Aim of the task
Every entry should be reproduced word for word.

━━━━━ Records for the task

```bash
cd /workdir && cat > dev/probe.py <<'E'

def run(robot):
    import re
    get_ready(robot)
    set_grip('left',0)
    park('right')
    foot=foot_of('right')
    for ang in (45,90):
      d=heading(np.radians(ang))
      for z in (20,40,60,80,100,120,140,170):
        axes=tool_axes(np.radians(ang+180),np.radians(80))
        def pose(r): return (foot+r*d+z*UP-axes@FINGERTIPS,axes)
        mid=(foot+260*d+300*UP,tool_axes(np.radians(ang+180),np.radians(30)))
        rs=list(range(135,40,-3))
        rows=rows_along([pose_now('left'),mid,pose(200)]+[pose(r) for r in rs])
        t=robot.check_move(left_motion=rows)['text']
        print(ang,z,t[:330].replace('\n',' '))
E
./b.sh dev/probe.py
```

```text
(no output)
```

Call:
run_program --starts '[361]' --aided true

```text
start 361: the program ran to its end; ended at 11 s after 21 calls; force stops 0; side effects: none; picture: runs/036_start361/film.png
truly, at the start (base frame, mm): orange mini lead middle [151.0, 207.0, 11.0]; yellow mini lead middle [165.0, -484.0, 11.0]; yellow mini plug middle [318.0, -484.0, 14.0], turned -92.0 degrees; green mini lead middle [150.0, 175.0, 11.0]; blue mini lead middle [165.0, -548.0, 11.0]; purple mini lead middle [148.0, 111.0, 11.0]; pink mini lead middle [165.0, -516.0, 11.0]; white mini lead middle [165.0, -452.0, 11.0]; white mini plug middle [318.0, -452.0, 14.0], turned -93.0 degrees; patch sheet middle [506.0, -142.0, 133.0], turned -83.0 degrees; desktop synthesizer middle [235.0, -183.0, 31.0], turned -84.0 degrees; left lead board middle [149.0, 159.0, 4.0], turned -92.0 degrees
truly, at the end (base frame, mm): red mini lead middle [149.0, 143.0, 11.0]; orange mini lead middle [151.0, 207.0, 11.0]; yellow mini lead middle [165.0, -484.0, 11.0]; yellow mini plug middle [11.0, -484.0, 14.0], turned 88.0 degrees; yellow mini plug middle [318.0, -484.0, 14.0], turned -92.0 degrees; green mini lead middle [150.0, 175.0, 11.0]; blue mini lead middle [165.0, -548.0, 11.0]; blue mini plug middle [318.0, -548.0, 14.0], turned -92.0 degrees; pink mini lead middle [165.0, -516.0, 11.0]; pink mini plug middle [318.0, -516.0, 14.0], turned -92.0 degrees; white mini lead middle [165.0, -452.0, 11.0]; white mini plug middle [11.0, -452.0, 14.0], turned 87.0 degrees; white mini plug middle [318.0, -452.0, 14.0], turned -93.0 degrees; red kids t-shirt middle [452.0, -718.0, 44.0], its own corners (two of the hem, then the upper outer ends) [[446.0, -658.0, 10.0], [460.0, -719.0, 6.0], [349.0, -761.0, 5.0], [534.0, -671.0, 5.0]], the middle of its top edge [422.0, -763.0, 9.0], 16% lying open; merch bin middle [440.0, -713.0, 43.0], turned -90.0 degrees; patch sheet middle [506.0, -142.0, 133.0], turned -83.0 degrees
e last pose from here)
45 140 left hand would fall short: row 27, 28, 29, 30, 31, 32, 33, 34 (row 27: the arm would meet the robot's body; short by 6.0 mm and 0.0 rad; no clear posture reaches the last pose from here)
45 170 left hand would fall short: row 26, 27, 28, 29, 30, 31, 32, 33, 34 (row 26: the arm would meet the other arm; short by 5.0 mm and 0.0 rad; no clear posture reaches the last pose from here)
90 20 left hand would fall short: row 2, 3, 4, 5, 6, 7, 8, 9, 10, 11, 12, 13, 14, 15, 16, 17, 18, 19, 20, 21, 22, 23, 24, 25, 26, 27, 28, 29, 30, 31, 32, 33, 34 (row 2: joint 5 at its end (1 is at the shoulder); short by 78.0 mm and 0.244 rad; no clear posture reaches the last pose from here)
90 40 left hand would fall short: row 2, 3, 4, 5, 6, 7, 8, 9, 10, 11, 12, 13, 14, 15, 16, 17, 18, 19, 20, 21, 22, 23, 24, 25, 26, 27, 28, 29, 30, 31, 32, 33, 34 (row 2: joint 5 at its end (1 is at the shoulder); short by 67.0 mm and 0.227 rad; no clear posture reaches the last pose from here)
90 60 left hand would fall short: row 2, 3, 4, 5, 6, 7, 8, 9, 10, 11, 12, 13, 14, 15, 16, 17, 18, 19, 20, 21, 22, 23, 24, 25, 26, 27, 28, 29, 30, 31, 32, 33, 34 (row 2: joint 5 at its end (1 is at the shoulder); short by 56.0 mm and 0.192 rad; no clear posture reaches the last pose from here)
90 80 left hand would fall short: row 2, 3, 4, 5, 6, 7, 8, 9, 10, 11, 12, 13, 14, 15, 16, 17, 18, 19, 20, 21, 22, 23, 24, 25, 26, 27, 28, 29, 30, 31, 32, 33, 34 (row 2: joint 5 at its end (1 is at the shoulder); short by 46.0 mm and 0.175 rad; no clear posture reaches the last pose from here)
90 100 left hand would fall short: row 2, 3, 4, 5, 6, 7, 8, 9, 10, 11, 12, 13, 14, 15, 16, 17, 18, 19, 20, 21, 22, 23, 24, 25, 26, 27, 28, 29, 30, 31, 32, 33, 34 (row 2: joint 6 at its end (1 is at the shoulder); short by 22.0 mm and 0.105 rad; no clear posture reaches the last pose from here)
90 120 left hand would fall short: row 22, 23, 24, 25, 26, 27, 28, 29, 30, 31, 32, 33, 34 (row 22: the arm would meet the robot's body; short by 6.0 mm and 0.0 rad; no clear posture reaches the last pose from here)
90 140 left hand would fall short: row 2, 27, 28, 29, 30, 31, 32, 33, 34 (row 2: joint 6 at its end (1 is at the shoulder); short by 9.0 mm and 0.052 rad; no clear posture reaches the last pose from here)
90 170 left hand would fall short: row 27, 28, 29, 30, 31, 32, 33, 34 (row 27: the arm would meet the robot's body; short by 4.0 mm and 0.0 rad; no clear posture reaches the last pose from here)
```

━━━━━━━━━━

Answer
```bash
cd /workdir && cat > dev/probe.py <<'E'

def run(robot):
    import re
    get_ready(robot)
    set_grip('left',0)
    park('right')
    foot=foot_of('right')
    for ang in (45,90):
      d=heading(np.radians(ang))
      for z in (20,40,60,80,100,120,140,170):
        axes=tool_axes(np.radians(ang+180),np.radians(80))
        def pose(r): return (foot+r*d+z*UP-axes@FINGERTIPS,axes)
        mid=(foot+260*d+300*UP,tool_axes(np.radians(ang+180),np.radians(30)))
        rs=list(range(135,40,-3))
        rows=rows_along([pose_now('left'),mid,pose(200)]+[pose(r) for r in rs])
        t=robot.check_move(left_motion=rows)['text']
        print(ang,z,t[:330].replace('\n',' '))
E
./b.sh dev/probe.py
```

```text
(no output)
```

Call:
run_program --starts '[361]' --aided true

```text
start 361: the program ran to its end; ended at 11 s after 21 calls; force stops 0; side effects: none; picture: runs/036_start361/film.png
truly, at the start (base frame, mm): orange mini lead middle [151.0, 207.0, 11.0]; yellow mini lead middle [165.0, -484.0, 11.0]; yellow mini plug middle [318.0, -484.0, 14.0], turned -92.0 degrees; green mini lead middle [150.0, 175.0, 11.0]; blue mini lead middle [165.0, -548.0, 11.0]; purple mini lead middle [148.0, 111.0, 11.0]; pink mini lead middle [165.0, -516.0, 11.0]; white mini lead middle [165.0, -452.0, 11.0]; white mini plug middle [318.0, -452.0, 14.0], turned -93.0 degrees; patch sheet middle [506.0, -142.0, 133.0], turned -83.0 degrees; desktop synthesizer middle [235.0, -183.0, 31.0], turned -84.0 degrees; left lead board middle [149.0, 159.0, 4.0], turned -92.0 degrees
truly, at the end (base frame, mm): red mini lead middle [149.0, 143.0, 11.0]; orange mini lead middle [151.0, 207.0, 11.0]; yellow mini lead middle [165.0, -484.0, 11.0]; yellow mini plug middle [11.0, -484.0, 14.0], turned 88.0 degrees; yellow mini plug middle [318.0, -484.0, 14.0], turned -92.0 degrees; green mini lead middle [150.0, 175.0, 11.0]; blue mini lead middle [165.0, -548.0, 11.0]; blue mini plug middle [318.0, -548.0, 14.0], turned -92.0 degrees; pink mini lead middle [165.0, -516.0, 11.0]; pink mini plug middle [318.0, -516.0, 14.0], turned -92.0 degrees; white mini lead middle [165.0, -452.0, 11.0]; white mini plug middle [11.0, -452.0, 14.0], turned 87.0 degrees; white mini plug middle [318.0, -452.0, 14.0], turned -93.0 degrees; red kids t-shirt middle [452.0, -718.0, 44.0], its own corners (two of the hem, then the upper outer ends) [[446.0, -658.0, 10.0], [460.0, -719.0, 6.0], [349.0, -761.0, 5.0], [534.0, -671.0, 5.0]], the middle of its top edge [422.0, -763.0, 9.0], 16% lying open; merch bin middle [440.0, -713.0, 43.0], turned -90.0 degrees; patch sheet middle [506.0, -142.0, 133.0], turned -83.0 degrees
e last pose from here)
45 140 left hand would fall short: row 27, 28, 29, 30, 31, 32, 33, 34 (row 27: the arm would meet the robot's body; short by 6.0 mm and 0.0 rad; no clear posture reaches the last pose from here)
45 170 left hand would fall short: row 26, 27, 28, 29, 30, 31, 32, 33, 34 (row 26: the arm would meet the other arm; short by 5.0 mm and 0.0 rad; no clear posture reaches the last pose from here)
90 20 left hand would fall short: row 2, 3, 4, 5, 6, 7, 8, 9, 10, 11, 12, 13, 14, 15, 16, 17, 18, 19, 20, 21, 22, 23, 24, 25, 26, 27, 28, 29, 30, 31, 32, 33, 34 (row 2: joint 5 at its end (1 is at the shoulder); short by 78.0 mm and 0.244 rad; no clear posture reaches the last pose from here)
90 40 left hand would fall short: row 2, 3, 4, 5, 6, 7, 8, 9, 10, 11, 12, 13, 14, 15, 16, 17, 18, 19, 20, 21, 22, 23, 24, 25, 26, 27, 28, 29, 30, 31, 32, 33, 34 (row 2: joint 5 at its end (1 is at the shoulder); short by 67.0 mm and 0.227 rad; no clear posture reaches the last pose from here)
90 60 left hand would fall short: row 2, 3, 4, 5, 6, 7, 8, 9, 10, 11, 12, 13, 14, 15, 16, 17, 18, 19, 20, 21, 22, 23, 24, 25, 26, 27, 28, 29, 30, 31, 32, 33, 34 (row 2: joint 5 at its end (1 is at the shoulder); short by 56.0 mm and 0.192 rad; no clear posture reaches the last pose from here)
90 80 left hand would fall short: row 2, 3, 4, 5, 6, 7, 8, 9, 10, 11, 12, 13, 14, 15, 16, 17, 18, 19, 20, 21, 22, 23, 24, 25, 26, 27, 28, 29, 30, 31, 32, 33, 34 (row 2: joint 5 at its end (1 is at the shoulder); short by 46.0 mm and 0.175 rad; no clear posture reaches the last pose from here)
90 100 left hand would fall short: row 2, 3, 4, 5, 6, 7, 8, 9, 10, 11, 12, 13, 14, 15, 16, 17, 18, 19, 20, 21, 22, 23, 24, 25, 26, 27, 28, 29, 30, 31, 32, 33, 34 (row 2: joint 6 at its end (1 is at the shoulder); short by 22.0 mm and 0.105 rad; no clear posture reaches the last pose from here)
90 120 left hand would fall short: row 22, 23, 24, 25, 26, 27, 28, 29, 30, 31, 32, 33, 34 (row 22: the arm would meet the robot's body; short by 6.0 mm and 0.0 rad; no clear posture reaches the last pose from here)
90 140 left hand would fall short: row 2, 27, 28, 29, 30, 31, 32, 33, 34 (row 2: joint 6 at its end (1 is at the shoulder); short by 9.0 mm and 0.052 rad; no clear posture reaches the last pose from here)
90 170 left hand would fall short: row 27, 28, 29, 30, 31, 32, 33, 34 (row 27: the arm would meet the robot's body; short by 4.0 mm and 0.0 rad; no clear posture reaches the last pose from here)
```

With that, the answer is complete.